SKC ex­pected to be­gin hir­ing for new plant mid-'11

The Covington News - - Front Page - By Gabriel Khouli gkhouli@cov­

SKC’s an­nounce­ment to cre­ate 120 jobs dur­ing the next decade comes as wel­come news for job­hun­gry res­i­dents, but the com­pany isn’t ex­pected to be­gin hir­ing un­til April 2011, ac­cord­ing to a press re­lease from the gover­nor’s of­fice.

The polyester film man­u­fac­turer is plan­ning to build a $100 mil­lion, 200,000 square foot fa­cil­ity to pro­duce an eth­yl­ene vinyl ac­etate film that will coat so­lar power cells.

Lo­cal of­fi­cials said SKC is en­ter­ing the field be­cause it be­lieves so­lar power is a grow­ing in­dus­try that’s un­der­sup­plied. The move will also help the com­pany di­ver­sify it’s do­mes­tic prod­uct line, though SKC al­ready pro­duces the EVA film in Korea.

Pete Marte, CEO of Han­nah So­lar, said he be­lieve the so­lar in­dus­try is set to take off as costs of tra­di­tional elec­tric­ity gen­er­a­tion con­tinue to in­crease.

“Prices were creep­ing for the past 20 to 30 years, but now they’re go­ing through the roof,” Marte said. “We have a num­ber of clients call­ing about that, ask­ing ‘How I do avoid these peak power charges’… when the U.S. mar­ket re­ally catches on, it’s go­ing to be crazy how much so­lar gets de­ployed in the coun­try.”
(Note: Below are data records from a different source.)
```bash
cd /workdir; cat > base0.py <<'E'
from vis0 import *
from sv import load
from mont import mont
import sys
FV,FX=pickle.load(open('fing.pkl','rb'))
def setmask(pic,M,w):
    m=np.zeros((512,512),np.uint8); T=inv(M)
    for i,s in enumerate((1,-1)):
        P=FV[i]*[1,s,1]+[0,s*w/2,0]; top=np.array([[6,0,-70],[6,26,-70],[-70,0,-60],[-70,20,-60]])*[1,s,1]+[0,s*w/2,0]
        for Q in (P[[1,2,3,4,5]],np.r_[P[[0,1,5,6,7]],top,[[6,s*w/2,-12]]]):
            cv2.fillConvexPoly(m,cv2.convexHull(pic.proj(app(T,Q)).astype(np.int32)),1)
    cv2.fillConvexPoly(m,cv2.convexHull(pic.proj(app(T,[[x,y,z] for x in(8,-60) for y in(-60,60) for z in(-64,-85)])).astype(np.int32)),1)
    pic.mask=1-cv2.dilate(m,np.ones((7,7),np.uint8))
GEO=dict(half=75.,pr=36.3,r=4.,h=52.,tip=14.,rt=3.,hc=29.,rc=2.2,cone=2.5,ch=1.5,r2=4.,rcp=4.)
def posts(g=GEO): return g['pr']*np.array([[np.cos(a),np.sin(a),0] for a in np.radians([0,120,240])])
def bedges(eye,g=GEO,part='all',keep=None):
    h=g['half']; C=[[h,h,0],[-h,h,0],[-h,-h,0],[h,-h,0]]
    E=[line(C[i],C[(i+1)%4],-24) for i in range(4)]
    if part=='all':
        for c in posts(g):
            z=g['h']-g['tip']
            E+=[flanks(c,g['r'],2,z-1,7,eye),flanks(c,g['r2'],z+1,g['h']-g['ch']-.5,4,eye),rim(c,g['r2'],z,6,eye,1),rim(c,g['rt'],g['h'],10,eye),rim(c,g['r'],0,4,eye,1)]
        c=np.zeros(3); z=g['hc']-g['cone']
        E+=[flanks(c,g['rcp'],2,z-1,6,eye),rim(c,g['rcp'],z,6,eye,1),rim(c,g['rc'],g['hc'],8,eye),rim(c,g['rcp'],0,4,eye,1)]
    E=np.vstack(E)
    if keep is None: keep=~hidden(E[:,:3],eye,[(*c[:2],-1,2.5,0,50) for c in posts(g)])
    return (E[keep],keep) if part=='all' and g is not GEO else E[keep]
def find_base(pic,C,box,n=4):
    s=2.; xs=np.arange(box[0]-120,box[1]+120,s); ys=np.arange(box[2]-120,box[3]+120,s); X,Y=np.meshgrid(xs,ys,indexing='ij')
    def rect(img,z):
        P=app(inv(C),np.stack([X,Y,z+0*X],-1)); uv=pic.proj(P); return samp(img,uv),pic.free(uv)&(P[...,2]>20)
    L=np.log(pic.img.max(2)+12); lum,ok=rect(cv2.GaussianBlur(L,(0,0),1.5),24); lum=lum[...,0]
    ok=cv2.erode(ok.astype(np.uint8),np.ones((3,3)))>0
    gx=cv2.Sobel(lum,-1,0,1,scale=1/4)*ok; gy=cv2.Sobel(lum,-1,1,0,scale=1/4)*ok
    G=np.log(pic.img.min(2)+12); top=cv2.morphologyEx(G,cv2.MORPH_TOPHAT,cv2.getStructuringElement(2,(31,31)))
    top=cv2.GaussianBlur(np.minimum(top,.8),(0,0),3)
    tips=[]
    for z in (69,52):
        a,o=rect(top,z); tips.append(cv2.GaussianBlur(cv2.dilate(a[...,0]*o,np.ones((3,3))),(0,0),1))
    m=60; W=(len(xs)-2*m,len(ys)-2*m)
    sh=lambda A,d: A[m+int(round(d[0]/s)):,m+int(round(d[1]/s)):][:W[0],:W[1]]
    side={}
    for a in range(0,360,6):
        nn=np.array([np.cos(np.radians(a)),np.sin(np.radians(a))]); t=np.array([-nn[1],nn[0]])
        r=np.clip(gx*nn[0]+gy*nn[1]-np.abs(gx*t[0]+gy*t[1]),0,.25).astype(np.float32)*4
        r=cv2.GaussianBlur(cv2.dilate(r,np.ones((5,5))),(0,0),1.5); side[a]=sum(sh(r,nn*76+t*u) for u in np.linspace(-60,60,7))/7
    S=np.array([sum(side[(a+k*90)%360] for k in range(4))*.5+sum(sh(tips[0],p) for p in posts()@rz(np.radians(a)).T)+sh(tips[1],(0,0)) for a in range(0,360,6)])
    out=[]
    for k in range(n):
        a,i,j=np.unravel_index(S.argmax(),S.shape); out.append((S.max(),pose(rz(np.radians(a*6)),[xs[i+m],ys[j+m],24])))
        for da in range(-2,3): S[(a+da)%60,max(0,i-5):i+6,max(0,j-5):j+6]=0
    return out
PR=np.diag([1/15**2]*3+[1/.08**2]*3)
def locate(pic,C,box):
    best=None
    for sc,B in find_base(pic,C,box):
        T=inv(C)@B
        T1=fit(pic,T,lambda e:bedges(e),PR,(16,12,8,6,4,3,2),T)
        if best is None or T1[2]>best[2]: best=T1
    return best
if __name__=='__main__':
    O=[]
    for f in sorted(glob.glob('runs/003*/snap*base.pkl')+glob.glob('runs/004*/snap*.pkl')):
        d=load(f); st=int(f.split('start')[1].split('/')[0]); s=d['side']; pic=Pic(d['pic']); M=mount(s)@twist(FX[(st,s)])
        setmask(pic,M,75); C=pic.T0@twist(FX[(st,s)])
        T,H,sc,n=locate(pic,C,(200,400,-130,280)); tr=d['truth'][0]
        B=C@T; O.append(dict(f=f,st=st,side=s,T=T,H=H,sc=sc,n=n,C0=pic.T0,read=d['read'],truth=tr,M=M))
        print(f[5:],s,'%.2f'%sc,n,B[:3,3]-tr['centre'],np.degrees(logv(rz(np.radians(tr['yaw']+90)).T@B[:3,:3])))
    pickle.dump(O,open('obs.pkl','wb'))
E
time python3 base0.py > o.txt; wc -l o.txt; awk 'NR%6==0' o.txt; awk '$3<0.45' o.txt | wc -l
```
The lo­ca­tion of SKC’s lat­est plant is a boon to a com­mu­nity that’s al­ready ben­e­fited from the in­dus­try’s long-stand­ing pres­ence. When SKC came to Newton County in 1996, the com­pany pur­chased 400 acres and an­nounced it would be mak­ing a $1.5 bil­lion in­vest­ment — the largest deal ever an­nounced in Ge­or­gia at the time, said a for­mer state eco­nomic devel­op­ment of­fi­cial pre­vi­ously. Their orig­i­nal man­u­fac­tur­ing fa­cil­ity opened in May 1999.

In­dus­trial Devel­op­ment Author­ity mem­ber Frank Turner Jr. said SKC paid $1.7 mil­lion in taxes last year.

“Jobs and taxes,” Cov­ing­ton Mayor Kim Carter said sim­ply when asked about the ben­e­fit.

“It’s a money maker. The city and county will make money off this lo­ca­tion, and the school board will make money off it,” Turner said.

In ad­di­tion, the county will ben­e­fit from in­creased sales tax be­cause of the added jobs, and Cov­ing­ton will ben­e­fit from con­struc­tion fees and ad­di­tional util­ity sales. Con­struc­tion jobs will be added to build the two phases of the plant and con­struc­tion sup­plies will have to be pur­chased.

SKC had a rib­bon cut­ting for a new chem­i­cal plant in May, as part of an ag­gres­sive ex­pan­sion cam­paign called "Dou­ble SKC." That plant is pro­duc­ing polyurethane foam that is used as cush­ion for car seats and fur­ni­ture and as in­su­la­tion for homes, re­frig­er­a­tors and other ap­pli­ances.

Chair­man Shin Won Choi said at the time that the com­pany was once again set­ting an ex­am­ple for the world and Con­sulate Gen­eral Hae Jin Jun said the chem­i­cal and EVA Cov­ing­ton plants were the be­gin­ning of a new era for SKC. They move the com­pany closer to ful­fill­ing the orig­i­nal $1.5 bil­lion com­mit­ment SKC made in 1996.

“ Cov­ing­ton/ Newton County is for­tu­nate to have such a strong com­mu­nity part­ner in SKC. We have worked closely with them since their open­ing in 1999,” Hunter Hall, pres­i­dent of the Cov­ing­ton/Newton County Cham­ber of Com­merce, said in a press re­lease. “We’ve en­joyed watch­ing their growth and are pleased be­yond words that they have cho­sen to lo­cate their so­lar ven­ture in Cov­ing­ton/Newton County. We look for­ward to a long and pros­per­ous fu­ture with SKC as our part­ners.”

County Chair­man Kathy Mor­gan said the in­crease to the ex­ist­ing in­dus­try base will be a draw to fu­ture com­pa­nies, and Turner said of­fi­cials hope more ad­vanced, green in­dus­tries will fol­low.